Wurde eine Ehe im Gebiet der ehemaligen DDR vor dem Beitritt geschieden, ist § 2077 BGB anwendbar, sofern der Erbfall nach dem Beitritt eintritt.
2. Rechtshängigkeit eines Scheidungs- oder Aufhebungsverfahrens
Rz. 5
§ 2077 BGB findet auch dann Anwendung, wenn die Ehe zwar noch besteht, ein Scheidungs- oder Aufhebungsverfahren jedoch bereits rechtshängig ist. Voraussetzung ist, dass im Zeitpunkt des Todes des Erblassers die Voraussetzungen für eine Scheidung bzw. Aufhebung der Ehe vorgelegen haben und das entsprechende Verfahren vom Erblasser auch eingeleitet worden ist bzw. er einer Einleitung eines derartigen Verfahrens zugestimmt hat. Der Scheidungsantrag muss bereits rechtshängig sein, wobei § 167 ZPO nicht analog angewendet werden kann. Gleiches gilt für die Aufhebungsklage bzw. die Zustimmung des Erblassers i.S.v. § 1566 Abs. 1 BGB. Bzgl. der Zustimmung des Erblassers zum Scheidungsantrag des überlebenden Ehegatten ist str., ob eine formlose Erklärung ausreichend ist oder ob die Zustimmung der Form des § 134 Abs. 1 FamFG genügen muss. Die Zustimmung kann im Schriftsatz des Prozessbevollmächtigten erklärt werden, ebenso gegenüber der Geschäftsstelle. Da jedoch die Zustimmung dem Scheidungsantrag gleichgestellt wird und ein solcher nicht formlos gestellt werden kann, kann auch eine Zustimmung nicht formlos erfolgen. Es ist daher der zweitgenannten Ansicht zu folgen. Der Erblasser kann eine bereits erteilte Zustimmung noch bis zum Schluss der mündlichen Verhandlung widerrufen.

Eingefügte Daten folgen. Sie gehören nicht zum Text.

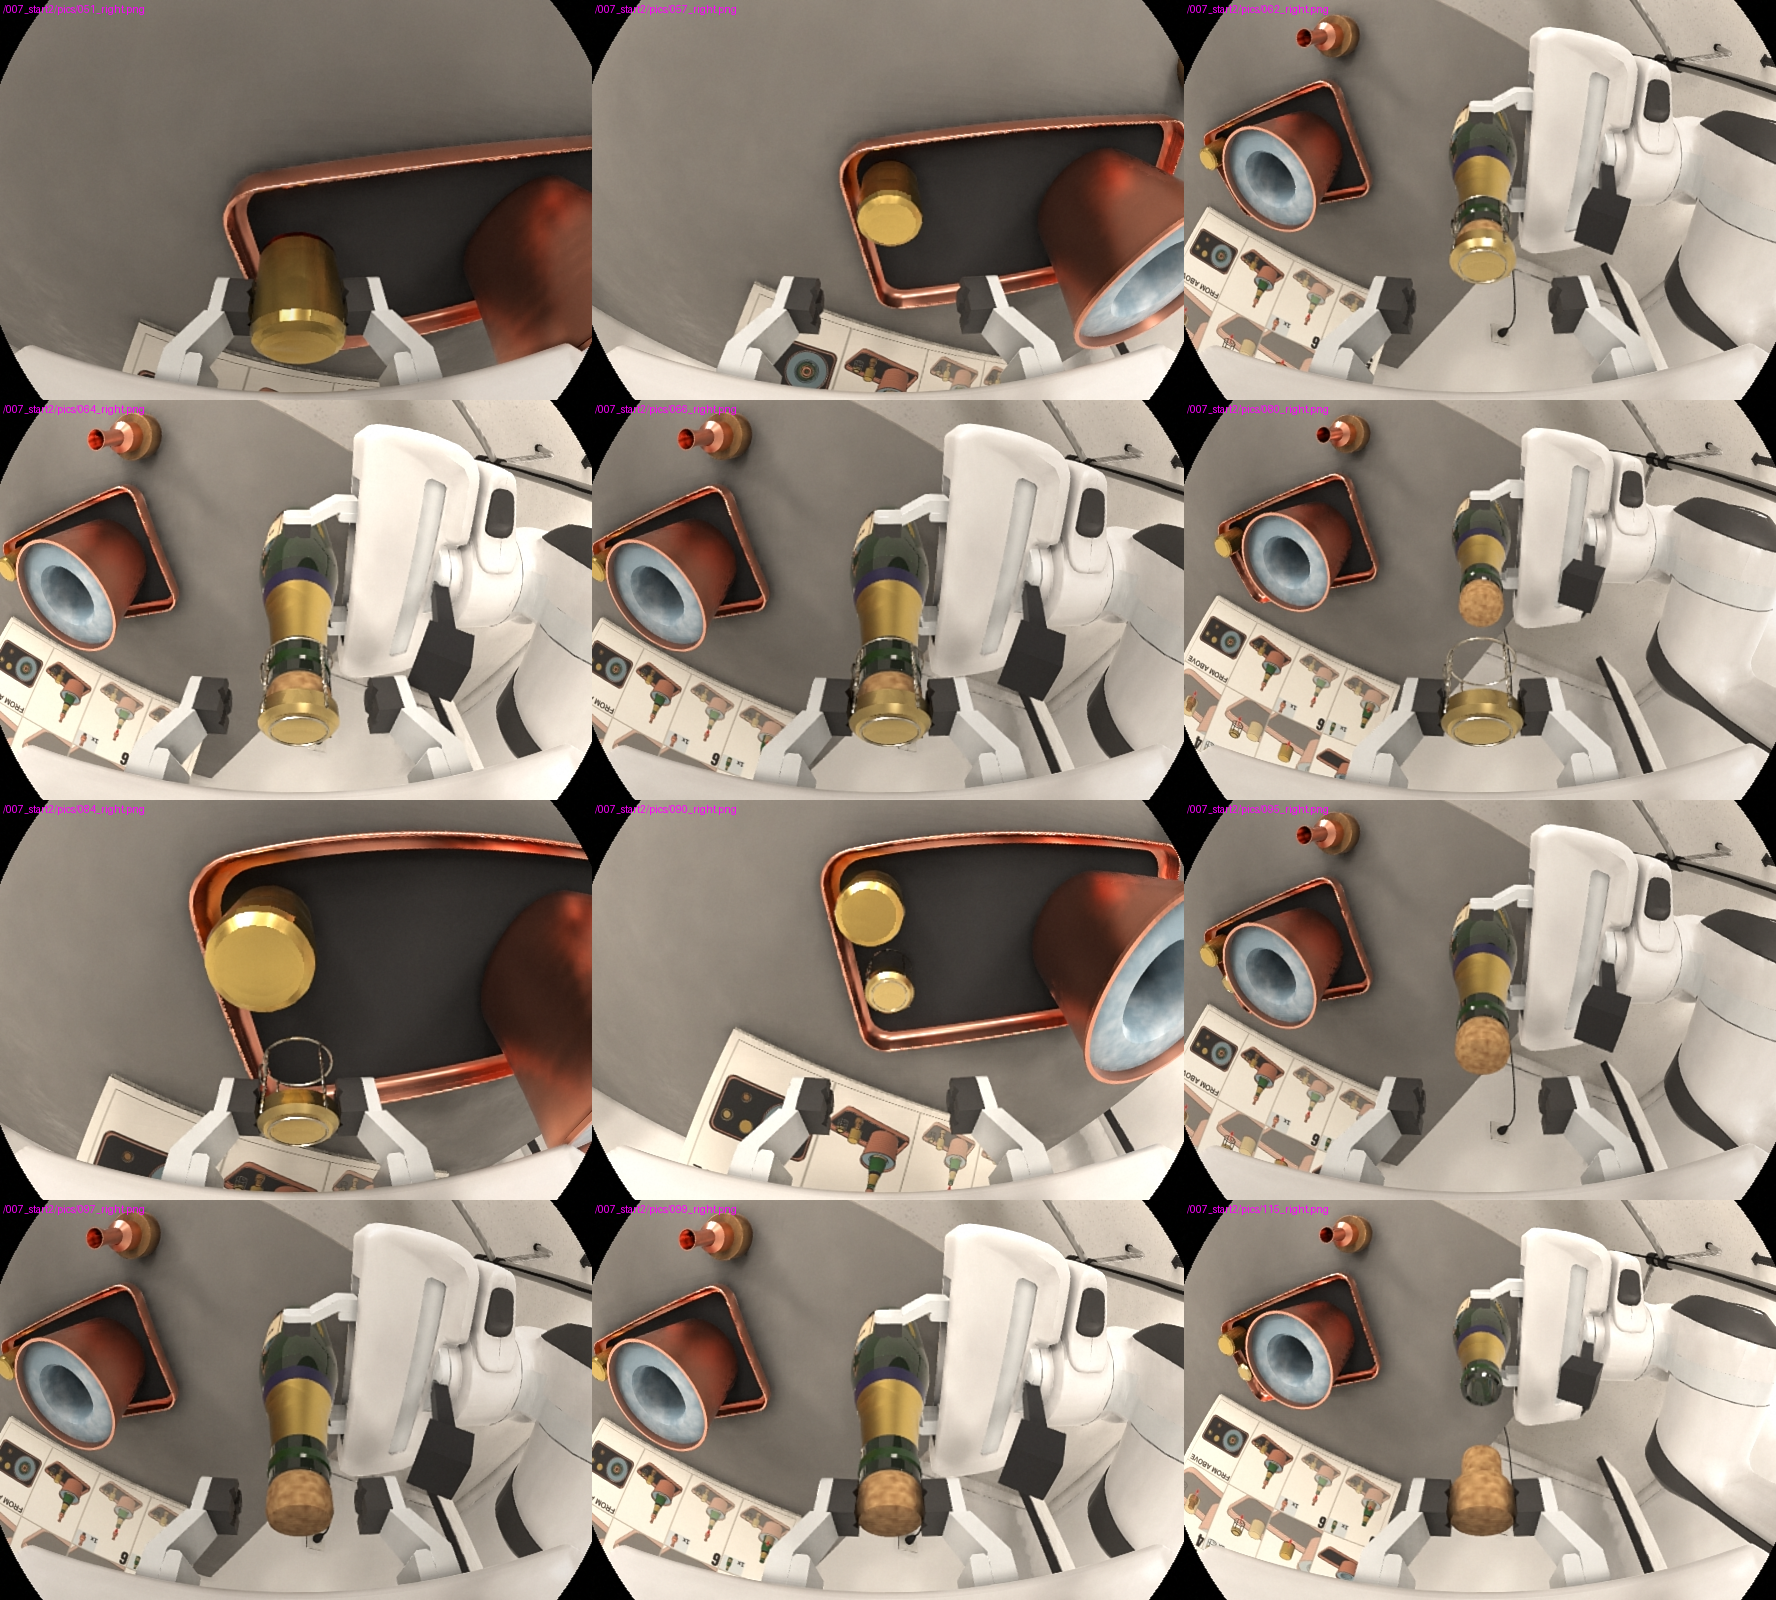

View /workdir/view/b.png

In einer Erklärung, zu einer Mediation bereit zu sein, kann ein Widerruf der Zustimmung jedoch nicht gesehen werden.
Rz. 6
Wurde Scheidungsantrag bei einem örtlich unzuständigen Gericht gestellt, ist dies unschädlich. Hat der Erblasser jedoch nur einen Antrag auf Verfahrenskostenhilfe (früher: Prozesskostenhilfe) oder den Antrag auf Erlass einer einstweiligen Anordnung wegen eines Prozesskostenvorschusses gestellt, reicht dies nicht aus. Sowohl bei der Aufhebung als auch bei der Scheidung der Ehe ist erforderlich, dass der Antrag Erfolg gehabt hätte und die Ehe aufgrund des Antrages aufgelöst oder geschieden worden wäre. Abs. 1 findet keine Anwendung, wenn der Scheidungsantrag zurückgenommen oder die Zustimmung wirksam widerrufen wird.